In the following pipeline, conditional_task only executes if coin_flip_task has the output 'heads'.

from kfp import dsl

@dsl.component
def flip_coin() -> str:
    import random
    return random.choice(['heads', 'tails'])

#@dsl.component
#def my_comp():
#    print('Conditional task executed!')

@dsl.pipeline
def my_pipeline():
    coin_flip_task = flip_coin()
    with dsl.If(coin_flip_task.output == 'heads'):
        conditional_task = my_comp()

You may also use dsl.Elif and dsl.Else context managers immediately downstream of dsl.If for additional conditional control flow functionality:

from kfp import dsl

@dsl.component
def flip_three_sided_coin() -> str:
    import random
    return random.choice(['heads', 'tails', 'draw'])

@dsl.component
def print_comp(text: str):
    print(text)

@dsl.pipeline
def my_pipeline():
    coin_flip_task = flip_three_sided_coin()
    with dsl.If(coin_flip_task.output == 'heads'):
        print_comp(text='Got heads!')
    with dsl.Elif(coin_flip_task.output == 'tails'):
        print_comp(text='Got tails!')
    with dsl.Else():
        print_comp(text='Draw!')

dsl.OneOf

dsl.OneOf can be used to gather outputs from mutually exclusive branches into a single task output which can be consumed by a downstream task or outputted from a pipeline. Branches are mutually exclusive if exactly one will be executed. To enforce this, the KFP SDK compiler requires dsl.OneOf consume from tasks within a logically associated group of conditional branches and that one of the branches is a dsl.Else branch.

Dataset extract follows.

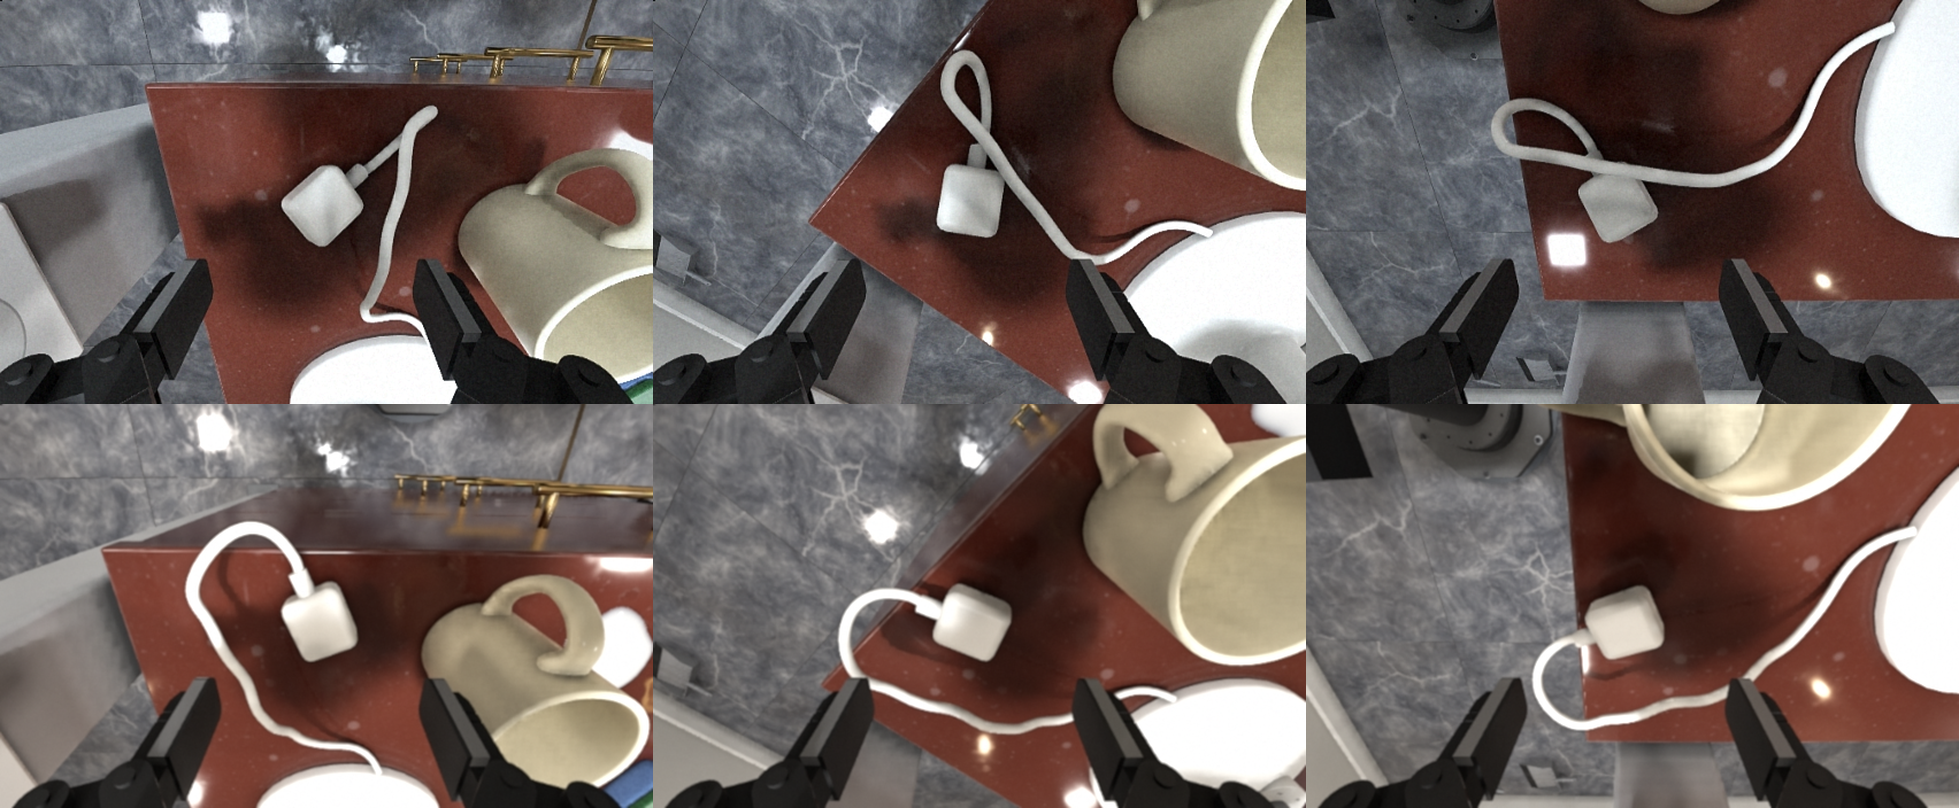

For example, the following pipeline uses dsl.OneOf to gather outputs from mutually exclusive branches:

from kfp import dsl

@dsl.component
def flip_three_sided_coin() -> str:
    import random
    return random.choice(['heads', 'tails', 'draw'])

@dsl.component
def print_and_return(text: str) -> str:
    print(text)
    return text

@dsl.component
def announce_result(result: str):
    print(f'The result is: {result}')

@dsl.pipeline
def my_pipeline() -> str:
    coin_flip_task = flip_three_sided_coin()
    with dsl.If(coin_flip_task.output == 'heads'):
        t1 = print_and_return(text='Got heads!')
    with dsl.Elif(coin_flip_task.output == 'tails'):
        t2 = print_and_return(text='Got tails!')
    with dsl.Else():
        t3 = print_and_return(text='Draw!')
    
    oneof = dsl.OneOf(t1.output, t2.output, t3.output)
    announce_result(oneof)
    return oneof

You should provide task outputs to the dsl.OneOf using .output or .outputs[<key>], just as you would pass an output to a downstream task. The outputs provided to dsl.OneOf must be of the same type and cannot be other instances of dsl.OneOf or dsl.Collected.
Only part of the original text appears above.